Shakespeare's works are valuable centuries after they were written.
Does that mean that without a 500-year monopoly, they would
never have been written? Was an extended copyright term
necessary to induce him to write them? Obviously not, because there
was no copyright at the time.

With this rhetorical question in mind, one can see that
Liebowitz and Margolis have confused two very distinct issues:
1) what economic incentives are required to _motivate_ and/or
_reward_ creators of IP;
2) How long is a given copyrighted work economically valuable?

The fact that a copyrighted work is valuable in perpetuity does
not mean that one has a right to a perpetual government-enforced
monopoly over copying it. The governmental legal protection
comes with a (fair) price: the protection expires after a reasonable
term.

By confusing these two things, L&M are rationalizing rent-seeking
by publishers. Longer terms do nothing to reward creators or stimulate
more or better IP creation. This is proven by their own argument. Yes, in
fact a very small amount of the IP products (say, 2%) account for (say,
90%) of the economic value. What they forgot is that no one knows which
2% of the works is going to be so valuable! Which means *all* of the IP
that we have would be created regardless of whether the protection term
was extended or not. One simply does not know which products have the
long-lived value ex ante, only ex post. So it is only publishers seeking rents on
existing valuable products, not creators seeking rewards or stimulants
for creativity, who are interested in term extensions.
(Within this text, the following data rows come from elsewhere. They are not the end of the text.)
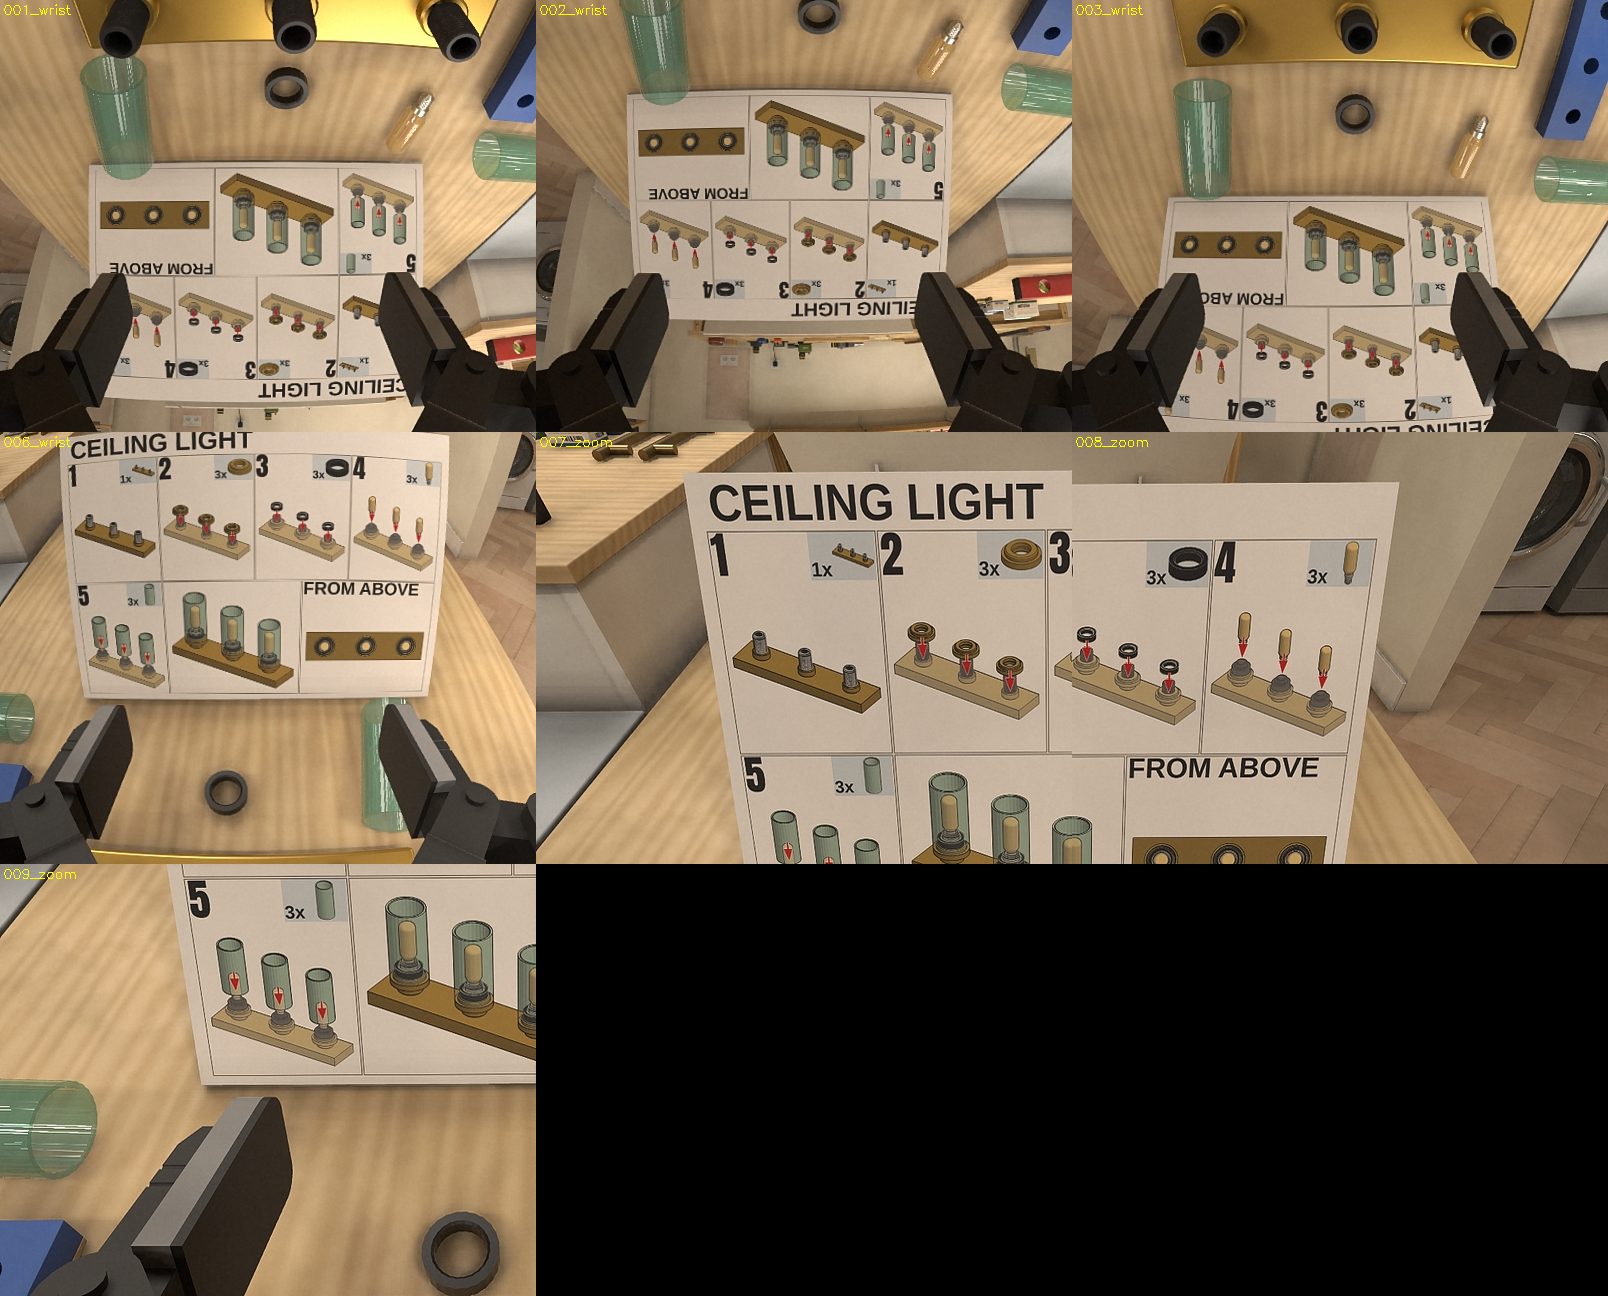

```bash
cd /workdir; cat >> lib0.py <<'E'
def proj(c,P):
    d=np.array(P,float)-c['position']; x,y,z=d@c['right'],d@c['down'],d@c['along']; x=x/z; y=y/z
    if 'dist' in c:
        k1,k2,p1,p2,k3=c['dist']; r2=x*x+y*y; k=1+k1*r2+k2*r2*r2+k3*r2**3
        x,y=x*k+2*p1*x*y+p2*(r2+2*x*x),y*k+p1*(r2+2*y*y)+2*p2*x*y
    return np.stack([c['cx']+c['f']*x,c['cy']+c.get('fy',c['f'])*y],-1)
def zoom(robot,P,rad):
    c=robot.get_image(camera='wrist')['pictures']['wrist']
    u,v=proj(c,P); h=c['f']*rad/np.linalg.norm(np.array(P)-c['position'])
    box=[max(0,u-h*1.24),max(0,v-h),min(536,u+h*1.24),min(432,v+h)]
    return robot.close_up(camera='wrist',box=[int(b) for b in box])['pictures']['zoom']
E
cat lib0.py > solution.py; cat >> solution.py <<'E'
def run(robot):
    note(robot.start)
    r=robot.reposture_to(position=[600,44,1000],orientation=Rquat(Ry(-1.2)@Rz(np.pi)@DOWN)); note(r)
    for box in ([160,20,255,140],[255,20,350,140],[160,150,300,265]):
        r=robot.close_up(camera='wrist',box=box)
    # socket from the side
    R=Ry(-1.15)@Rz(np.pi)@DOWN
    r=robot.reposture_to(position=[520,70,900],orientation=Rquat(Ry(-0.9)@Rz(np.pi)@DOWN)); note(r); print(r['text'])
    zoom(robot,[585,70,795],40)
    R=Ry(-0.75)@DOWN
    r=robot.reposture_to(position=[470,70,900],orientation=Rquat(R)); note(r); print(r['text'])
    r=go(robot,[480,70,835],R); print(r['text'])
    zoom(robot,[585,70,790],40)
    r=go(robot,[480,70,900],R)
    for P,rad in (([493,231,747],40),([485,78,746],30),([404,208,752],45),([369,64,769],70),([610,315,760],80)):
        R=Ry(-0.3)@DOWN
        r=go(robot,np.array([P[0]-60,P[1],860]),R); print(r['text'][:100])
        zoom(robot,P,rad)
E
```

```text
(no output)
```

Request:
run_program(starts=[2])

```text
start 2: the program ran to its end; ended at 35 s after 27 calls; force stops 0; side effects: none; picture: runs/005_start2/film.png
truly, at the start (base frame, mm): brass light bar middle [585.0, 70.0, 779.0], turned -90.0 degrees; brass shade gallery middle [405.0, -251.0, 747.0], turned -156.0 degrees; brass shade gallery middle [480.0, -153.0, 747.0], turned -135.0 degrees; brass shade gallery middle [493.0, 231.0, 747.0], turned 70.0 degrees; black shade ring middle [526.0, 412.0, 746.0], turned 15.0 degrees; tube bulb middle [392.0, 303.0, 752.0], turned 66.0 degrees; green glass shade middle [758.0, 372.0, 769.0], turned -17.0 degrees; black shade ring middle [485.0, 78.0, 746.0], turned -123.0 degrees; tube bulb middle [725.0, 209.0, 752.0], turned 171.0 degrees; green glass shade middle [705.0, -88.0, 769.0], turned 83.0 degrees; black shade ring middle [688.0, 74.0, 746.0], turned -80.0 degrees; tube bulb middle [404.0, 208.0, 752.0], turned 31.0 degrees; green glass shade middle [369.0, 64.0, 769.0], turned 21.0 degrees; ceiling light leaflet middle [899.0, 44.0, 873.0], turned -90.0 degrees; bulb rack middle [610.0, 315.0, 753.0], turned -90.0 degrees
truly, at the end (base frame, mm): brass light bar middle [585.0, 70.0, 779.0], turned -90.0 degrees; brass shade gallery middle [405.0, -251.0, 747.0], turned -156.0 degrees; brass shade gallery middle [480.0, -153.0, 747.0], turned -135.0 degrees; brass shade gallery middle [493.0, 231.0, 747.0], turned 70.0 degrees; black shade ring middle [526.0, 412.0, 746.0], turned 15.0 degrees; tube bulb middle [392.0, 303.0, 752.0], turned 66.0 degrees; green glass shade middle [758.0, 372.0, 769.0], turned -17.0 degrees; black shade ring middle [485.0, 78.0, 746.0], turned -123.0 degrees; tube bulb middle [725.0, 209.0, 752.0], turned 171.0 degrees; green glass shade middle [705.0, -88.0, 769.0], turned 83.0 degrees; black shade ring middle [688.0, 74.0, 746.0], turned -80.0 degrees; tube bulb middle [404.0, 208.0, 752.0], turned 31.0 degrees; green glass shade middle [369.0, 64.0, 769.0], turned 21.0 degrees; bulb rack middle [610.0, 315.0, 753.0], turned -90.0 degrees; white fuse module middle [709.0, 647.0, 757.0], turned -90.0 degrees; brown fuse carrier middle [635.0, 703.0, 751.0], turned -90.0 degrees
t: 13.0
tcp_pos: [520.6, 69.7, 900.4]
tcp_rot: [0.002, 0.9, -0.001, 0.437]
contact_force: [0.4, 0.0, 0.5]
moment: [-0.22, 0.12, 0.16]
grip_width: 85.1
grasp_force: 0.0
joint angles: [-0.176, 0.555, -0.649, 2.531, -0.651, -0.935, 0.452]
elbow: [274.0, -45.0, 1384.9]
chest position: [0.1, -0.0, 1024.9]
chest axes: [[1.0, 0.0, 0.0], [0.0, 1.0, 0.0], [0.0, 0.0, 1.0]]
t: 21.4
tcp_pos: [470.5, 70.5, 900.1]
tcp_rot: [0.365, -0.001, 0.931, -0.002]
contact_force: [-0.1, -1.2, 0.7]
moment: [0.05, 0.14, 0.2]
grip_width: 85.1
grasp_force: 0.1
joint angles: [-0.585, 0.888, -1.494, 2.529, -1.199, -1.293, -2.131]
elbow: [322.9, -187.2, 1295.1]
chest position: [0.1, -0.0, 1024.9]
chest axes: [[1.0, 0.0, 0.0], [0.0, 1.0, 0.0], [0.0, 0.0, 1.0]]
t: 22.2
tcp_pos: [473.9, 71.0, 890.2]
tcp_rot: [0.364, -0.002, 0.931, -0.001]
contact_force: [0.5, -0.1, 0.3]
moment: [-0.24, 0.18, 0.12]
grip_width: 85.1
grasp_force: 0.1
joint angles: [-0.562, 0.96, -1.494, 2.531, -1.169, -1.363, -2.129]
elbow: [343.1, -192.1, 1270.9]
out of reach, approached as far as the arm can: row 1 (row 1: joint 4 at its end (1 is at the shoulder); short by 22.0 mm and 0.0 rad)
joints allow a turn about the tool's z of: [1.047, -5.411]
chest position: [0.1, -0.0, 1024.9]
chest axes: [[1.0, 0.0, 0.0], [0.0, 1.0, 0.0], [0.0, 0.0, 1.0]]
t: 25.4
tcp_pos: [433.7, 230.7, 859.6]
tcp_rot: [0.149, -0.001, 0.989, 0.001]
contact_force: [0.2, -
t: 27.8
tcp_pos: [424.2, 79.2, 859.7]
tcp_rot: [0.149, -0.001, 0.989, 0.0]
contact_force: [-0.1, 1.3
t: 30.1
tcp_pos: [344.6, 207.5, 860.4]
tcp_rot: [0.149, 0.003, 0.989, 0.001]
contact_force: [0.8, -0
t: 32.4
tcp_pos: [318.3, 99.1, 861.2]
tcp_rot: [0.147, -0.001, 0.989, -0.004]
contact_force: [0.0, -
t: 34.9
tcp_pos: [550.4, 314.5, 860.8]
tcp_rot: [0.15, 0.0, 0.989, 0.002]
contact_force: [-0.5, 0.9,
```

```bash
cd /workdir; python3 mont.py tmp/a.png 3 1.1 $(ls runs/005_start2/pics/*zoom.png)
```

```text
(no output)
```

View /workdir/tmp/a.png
Put more simply, longer copyright protection does not increase the chances
that one will produce valuable work, nor does it increase the amount of
work that will prove to be valuable for a long time. It only increases the
rents received by those who happen to own products that the marketplace
deems valuable on a ex post basis.

A doctoral student of mine has just completed some empirical research
that shows that longer copyright protection terms have zero relationship
to the incentive to create. The only statistically significant relationship
one can find is between how much money a person has received from
royalties and how long they want the protection term to be. This
reinforces the argument above.

I can't wait for their next paper: L&M arguing that patent protection
should be extended for 100 years. After all, that Edison patent on
electricity generation is still pretty darn valuable.